The more possible paths that can be taken, the more complex the method. In fact, the term used to describe it is cyclomatic complexity. In the former example, the cyclomatic complexity was 1. In the latter example, the cyclomatic complexity is 3.

When tests are written for a method, the collection of tests must thoroughly exercise each possible path through the method, otherwise some paths will never be tested. Within each untested path could reside one or more bugs from Day One, and you might never find them. Even if bugs don't live there in the beginning, they can creep in later on when changes are made to the software.

So every possible path through a method must be covered by a collection of tests. This is where the term code coverage comes from. 100% code coverage is the goal.

As you can imagine, the higher a method's cyclomatic complexity, the harder it is to cover 100% of the method with tests. That's one big reason why skilled developers refactor their code to reduce cyclomatic complexity.

But it doesn't end there. Now your tests must consider how each path is exercised.

When we asked earlier "What if the rate is zero," we were suggesting what is called an edge case, which tests one of the arguments with a value at the extreme "edge" of its limit. For example, if the commission calculation used the rate anywhere as a divisor, the method would throw a Divide By Zero exception. And if the method checks that only non-zero commission values are returned, that might throw another kind of exception.

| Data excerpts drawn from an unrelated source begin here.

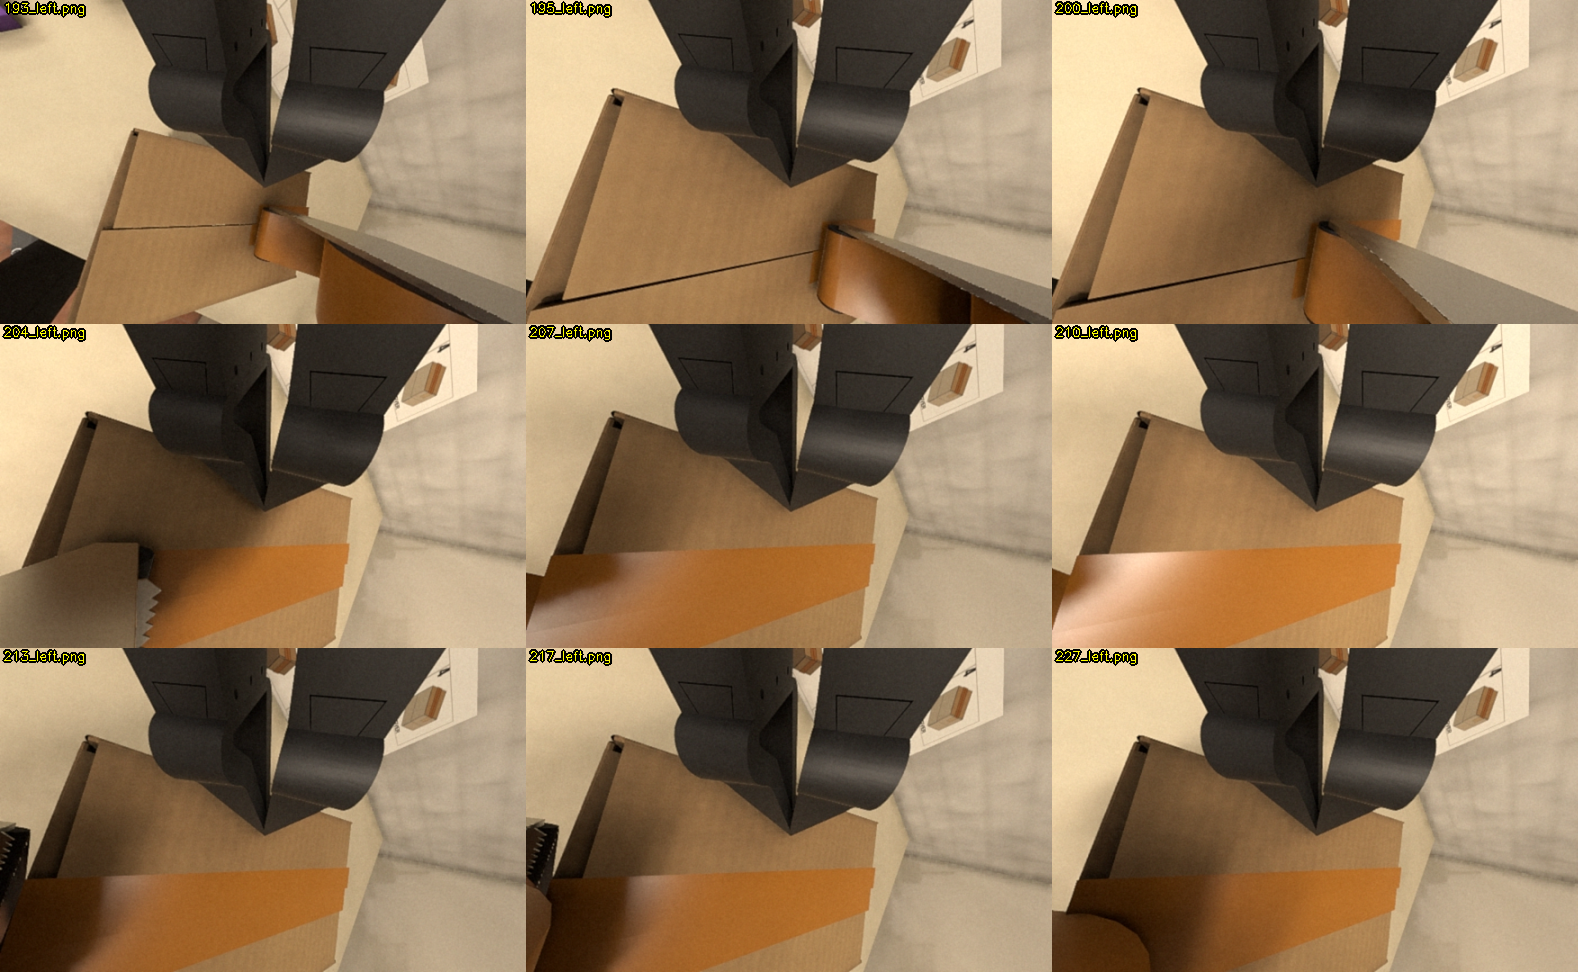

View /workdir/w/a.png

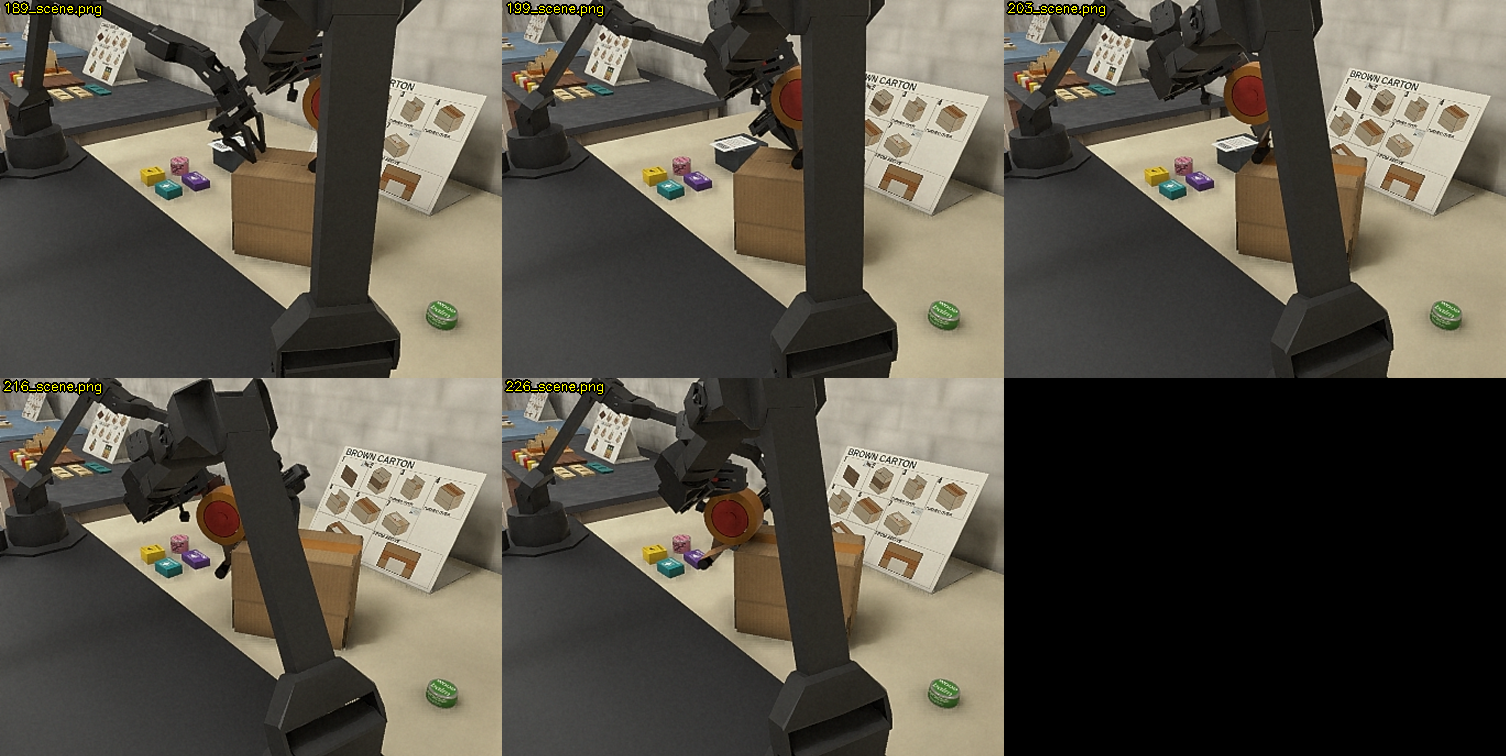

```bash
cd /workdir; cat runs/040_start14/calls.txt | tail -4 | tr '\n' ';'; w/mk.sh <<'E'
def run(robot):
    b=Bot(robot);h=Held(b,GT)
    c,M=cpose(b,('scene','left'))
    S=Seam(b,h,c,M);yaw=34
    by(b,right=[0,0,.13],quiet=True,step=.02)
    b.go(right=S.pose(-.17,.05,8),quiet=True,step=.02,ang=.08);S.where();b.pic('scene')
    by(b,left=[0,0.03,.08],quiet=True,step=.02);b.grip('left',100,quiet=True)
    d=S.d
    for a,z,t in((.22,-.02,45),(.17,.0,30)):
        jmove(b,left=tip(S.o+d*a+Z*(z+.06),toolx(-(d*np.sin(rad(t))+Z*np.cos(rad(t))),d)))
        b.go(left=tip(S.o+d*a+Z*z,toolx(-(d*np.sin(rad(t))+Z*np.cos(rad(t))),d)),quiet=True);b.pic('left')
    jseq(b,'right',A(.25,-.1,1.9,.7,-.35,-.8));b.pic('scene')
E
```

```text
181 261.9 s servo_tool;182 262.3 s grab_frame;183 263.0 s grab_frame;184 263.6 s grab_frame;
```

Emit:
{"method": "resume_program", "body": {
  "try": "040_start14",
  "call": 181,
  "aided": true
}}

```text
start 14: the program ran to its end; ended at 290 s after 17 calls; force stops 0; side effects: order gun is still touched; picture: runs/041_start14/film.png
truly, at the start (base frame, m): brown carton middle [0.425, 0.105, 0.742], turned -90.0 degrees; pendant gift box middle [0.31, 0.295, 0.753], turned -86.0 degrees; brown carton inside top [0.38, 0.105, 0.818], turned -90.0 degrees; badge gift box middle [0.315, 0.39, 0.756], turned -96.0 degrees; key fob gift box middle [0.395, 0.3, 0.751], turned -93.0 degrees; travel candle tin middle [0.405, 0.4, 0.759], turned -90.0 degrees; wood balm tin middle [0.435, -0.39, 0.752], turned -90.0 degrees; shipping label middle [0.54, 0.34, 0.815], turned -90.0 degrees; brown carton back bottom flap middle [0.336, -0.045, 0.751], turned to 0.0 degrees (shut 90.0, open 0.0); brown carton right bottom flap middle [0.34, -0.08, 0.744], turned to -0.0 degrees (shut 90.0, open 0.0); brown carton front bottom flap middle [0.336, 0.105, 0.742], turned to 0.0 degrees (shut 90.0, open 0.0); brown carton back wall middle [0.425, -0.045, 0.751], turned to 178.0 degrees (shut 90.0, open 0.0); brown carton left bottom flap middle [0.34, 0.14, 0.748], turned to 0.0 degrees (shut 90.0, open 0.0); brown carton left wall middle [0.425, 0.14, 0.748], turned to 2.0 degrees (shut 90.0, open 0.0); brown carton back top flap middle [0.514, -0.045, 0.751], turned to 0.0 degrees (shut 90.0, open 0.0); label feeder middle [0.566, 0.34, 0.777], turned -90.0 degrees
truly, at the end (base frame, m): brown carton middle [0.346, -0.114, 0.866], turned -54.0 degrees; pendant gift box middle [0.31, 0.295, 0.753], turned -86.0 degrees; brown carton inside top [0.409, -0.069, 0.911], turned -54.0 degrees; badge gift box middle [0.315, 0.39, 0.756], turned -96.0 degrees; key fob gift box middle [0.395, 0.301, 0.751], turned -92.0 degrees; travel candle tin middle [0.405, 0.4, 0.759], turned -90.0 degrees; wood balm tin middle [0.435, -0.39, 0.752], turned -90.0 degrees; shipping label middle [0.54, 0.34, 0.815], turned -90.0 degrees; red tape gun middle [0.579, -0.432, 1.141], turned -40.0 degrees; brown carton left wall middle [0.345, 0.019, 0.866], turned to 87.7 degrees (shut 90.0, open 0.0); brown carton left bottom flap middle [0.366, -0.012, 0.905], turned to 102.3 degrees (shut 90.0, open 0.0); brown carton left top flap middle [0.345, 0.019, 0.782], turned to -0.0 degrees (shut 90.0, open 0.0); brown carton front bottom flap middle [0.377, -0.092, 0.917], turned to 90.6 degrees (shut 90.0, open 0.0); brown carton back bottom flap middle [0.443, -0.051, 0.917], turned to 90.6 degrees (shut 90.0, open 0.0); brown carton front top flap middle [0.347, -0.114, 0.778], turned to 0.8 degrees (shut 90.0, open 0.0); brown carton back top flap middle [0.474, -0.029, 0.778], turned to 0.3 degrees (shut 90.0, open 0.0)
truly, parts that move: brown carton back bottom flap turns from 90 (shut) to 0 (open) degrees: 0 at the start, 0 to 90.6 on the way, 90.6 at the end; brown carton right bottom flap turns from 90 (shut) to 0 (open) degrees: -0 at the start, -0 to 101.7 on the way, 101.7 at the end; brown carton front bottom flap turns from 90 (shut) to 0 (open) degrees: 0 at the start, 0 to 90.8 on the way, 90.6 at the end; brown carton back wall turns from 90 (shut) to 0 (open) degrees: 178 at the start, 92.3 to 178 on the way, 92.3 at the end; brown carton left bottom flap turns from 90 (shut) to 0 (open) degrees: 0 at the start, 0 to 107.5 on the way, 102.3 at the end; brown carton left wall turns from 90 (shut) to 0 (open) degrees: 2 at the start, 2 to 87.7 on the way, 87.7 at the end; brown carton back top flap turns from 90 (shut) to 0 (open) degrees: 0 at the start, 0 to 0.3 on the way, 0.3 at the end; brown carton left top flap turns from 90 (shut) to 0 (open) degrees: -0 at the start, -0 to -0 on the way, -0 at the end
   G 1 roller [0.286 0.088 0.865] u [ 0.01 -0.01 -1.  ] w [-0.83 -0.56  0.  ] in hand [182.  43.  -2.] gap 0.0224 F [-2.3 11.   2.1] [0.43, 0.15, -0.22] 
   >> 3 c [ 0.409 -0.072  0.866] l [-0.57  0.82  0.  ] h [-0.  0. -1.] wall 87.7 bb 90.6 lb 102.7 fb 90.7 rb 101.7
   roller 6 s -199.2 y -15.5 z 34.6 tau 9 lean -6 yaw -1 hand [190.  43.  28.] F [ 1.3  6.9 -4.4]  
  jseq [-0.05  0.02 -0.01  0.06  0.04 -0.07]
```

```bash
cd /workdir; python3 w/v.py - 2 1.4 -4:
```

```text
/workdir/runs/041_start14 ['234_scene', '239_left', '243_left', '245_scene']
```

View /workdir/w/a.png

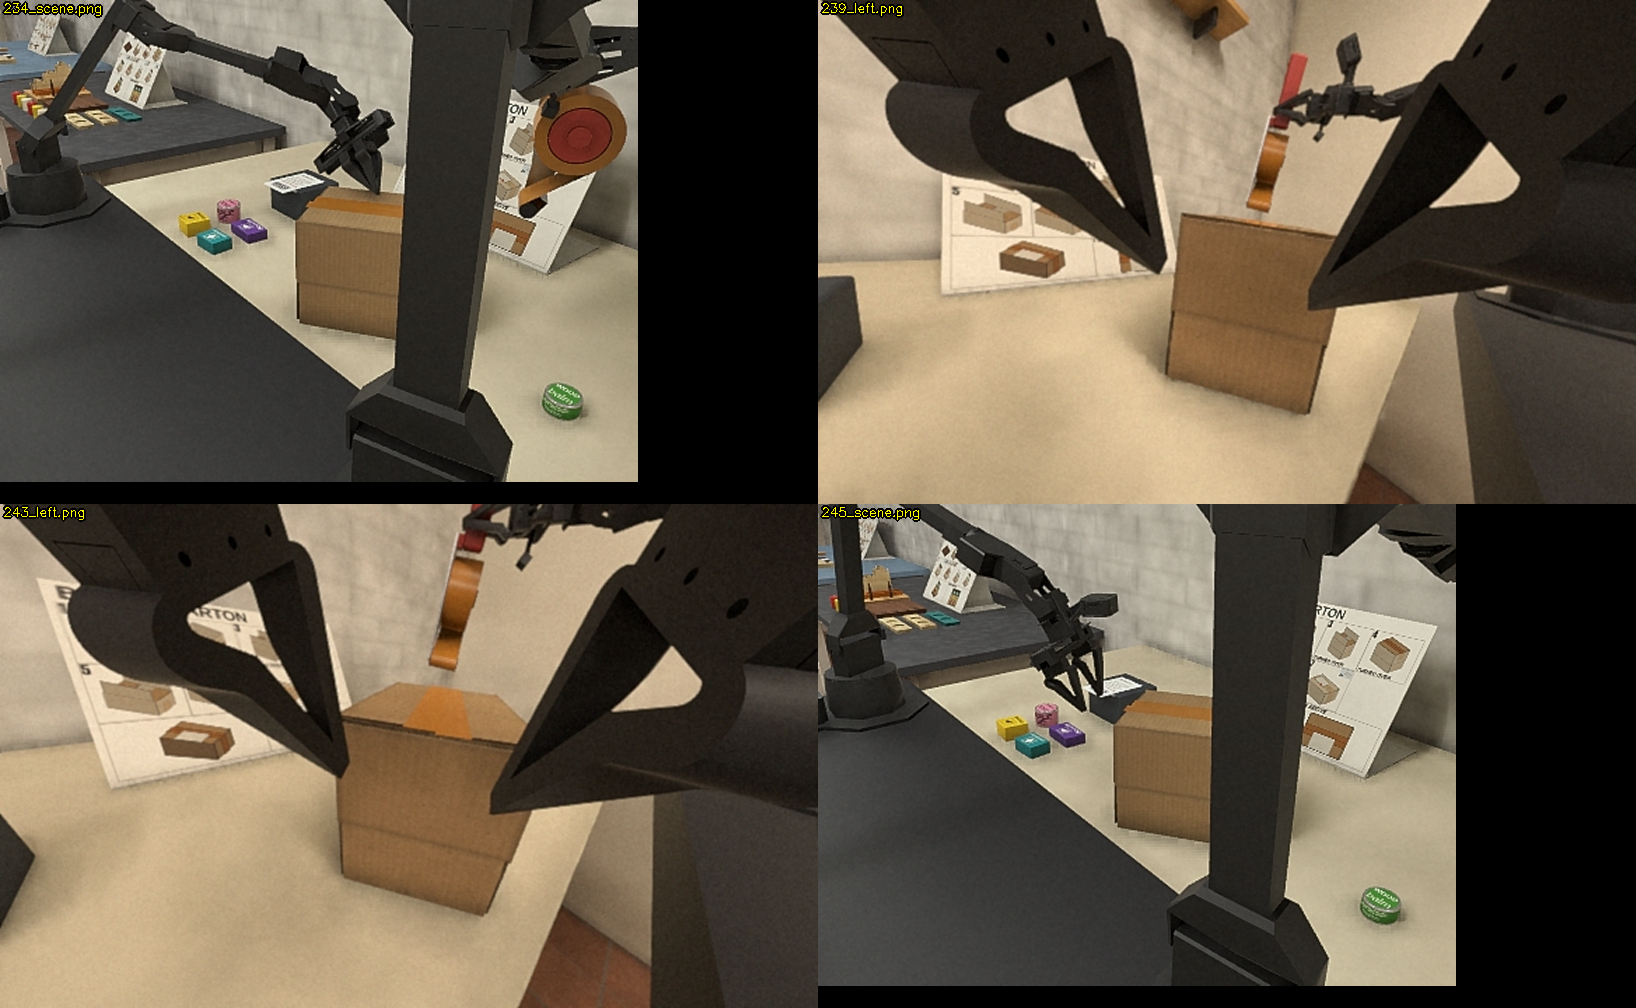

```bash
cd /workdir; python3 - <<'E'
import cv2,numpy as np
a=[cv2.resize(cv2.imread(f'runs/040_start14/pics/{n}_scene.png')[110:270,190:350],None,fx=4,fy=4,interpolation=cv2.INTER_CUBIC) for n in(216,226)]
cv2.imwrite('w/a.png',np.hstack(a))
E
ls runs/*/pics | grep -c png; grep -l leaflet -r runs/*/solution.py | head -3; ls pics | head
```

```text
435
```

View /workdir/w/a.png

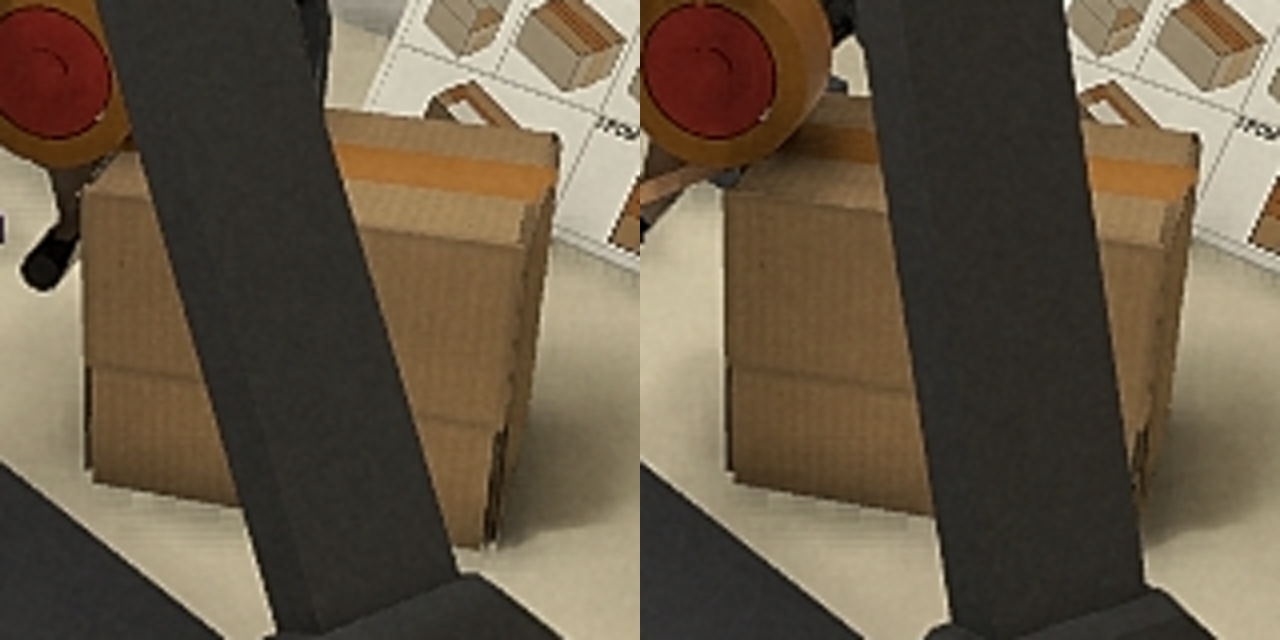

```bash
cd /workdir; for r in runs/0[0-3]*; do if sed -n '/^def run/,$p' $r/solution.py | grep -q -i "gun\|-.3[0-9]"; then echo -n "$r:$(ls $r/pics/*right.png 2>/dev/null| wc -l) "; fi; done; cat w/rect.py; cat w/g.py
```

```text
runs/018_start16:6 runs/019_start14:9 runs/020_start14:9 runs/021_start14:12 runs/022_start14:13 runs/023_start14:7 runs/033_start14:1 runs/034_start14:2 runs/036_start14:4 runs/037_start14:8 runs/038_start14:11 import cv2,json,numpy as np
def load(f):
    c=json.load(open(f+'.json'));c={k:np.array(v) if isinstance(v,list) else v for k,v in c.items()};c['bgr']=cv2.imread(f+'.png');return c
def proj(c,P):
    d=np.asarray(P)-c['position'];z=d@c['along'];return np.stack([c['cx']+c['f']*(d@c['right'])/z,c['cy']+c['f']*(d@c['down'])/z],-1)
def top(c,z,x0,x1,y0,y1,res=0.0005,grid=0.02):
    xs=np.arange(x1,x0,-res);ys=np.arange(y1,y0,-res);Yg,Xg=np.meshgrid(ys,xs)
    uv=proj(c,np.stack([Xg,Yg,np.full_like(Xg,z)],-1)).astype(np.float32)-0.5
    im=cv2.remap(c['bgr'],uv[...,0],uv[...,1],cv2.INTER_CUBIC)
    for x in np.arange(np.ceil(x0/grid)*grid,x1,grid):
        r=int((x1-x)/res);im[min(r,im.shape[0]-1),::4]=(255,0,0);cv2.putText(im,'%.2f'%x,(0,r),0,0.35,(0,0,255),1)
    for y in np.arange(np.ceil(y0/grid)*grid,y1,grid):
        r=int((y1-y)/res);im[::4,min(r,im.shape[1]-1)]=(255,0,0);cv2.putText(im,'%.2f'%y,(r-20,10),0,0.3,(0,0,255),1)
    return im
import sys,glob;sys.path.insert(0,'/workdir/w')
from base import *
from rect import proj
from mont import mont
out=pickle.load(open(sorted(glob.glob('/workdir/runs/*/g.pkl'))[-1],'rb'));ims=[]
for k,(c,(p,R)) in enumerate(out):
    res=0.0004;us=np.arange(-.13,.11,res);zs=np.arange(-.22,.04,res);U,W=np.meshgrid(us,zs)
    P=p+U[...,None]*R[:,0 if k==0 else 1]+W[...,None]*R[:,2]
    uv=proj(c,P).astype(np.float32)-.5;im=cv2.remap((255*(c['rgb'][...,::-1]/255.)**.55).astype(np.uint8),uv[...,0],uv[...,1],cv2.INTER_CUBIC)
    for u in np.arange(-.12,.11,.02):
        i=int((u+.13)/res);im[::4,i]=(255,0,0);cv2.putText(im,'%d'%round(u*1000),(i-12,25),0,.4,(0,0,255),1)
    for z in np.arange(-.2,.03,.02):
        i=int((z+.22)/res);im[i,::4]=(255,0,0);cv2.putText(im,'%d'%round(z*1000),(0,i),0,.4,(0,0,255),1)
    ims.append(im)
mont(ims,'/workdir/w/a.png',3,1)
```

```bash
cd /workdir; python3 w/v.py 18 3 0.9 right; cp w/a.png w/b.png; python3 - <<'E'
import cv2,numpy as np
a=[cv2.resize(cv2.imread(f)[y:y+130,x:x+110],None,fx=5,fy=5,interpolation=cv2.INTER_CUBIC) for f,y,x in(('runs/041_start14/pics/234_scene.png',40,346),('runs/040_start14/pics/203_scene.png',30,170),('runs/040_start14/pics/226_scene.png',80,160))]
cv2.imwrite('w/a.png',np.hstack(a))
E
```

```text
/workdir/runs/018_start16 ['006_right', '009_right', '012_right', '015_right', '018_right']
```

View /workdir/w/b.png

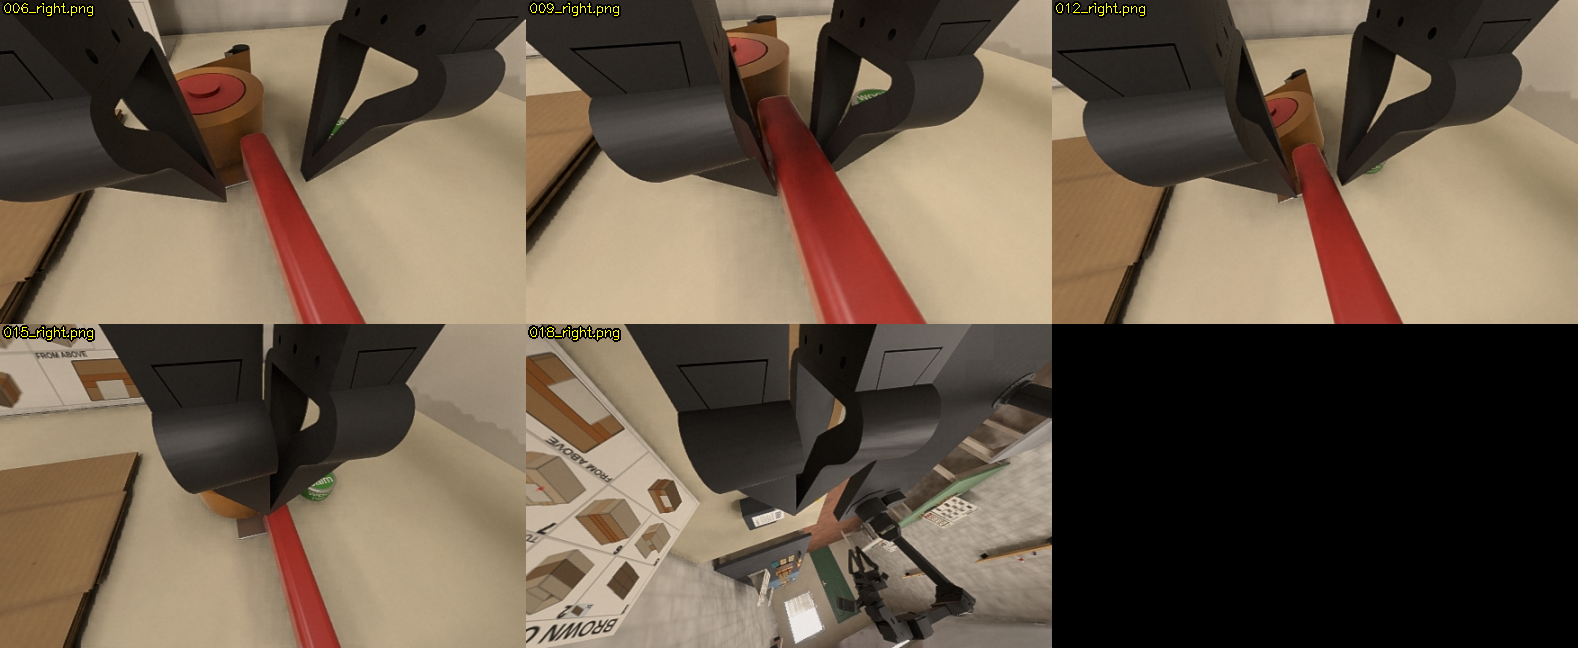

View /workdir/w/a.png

Similar to edge cases are boundary cases, which test values on both sides of an edge. For example, testing rate = 0.00001 and rate = -0.00001 are two boundary cases.

When we asked earlier "What if both rate and salesVolume are the largest possible values for their data types," we were suggesting what is called a corner case, which tests two or more arguments with values at the extreme edges of their limits.

And, of course, you will also need to test a number of good old-fashioned normal cases that test target methods and their arguments within normal limits of operation.

Now consider the software that runs your business. How many possible paths do you think there are throughout the entire application? And how many of them are thoroughly covered by tests?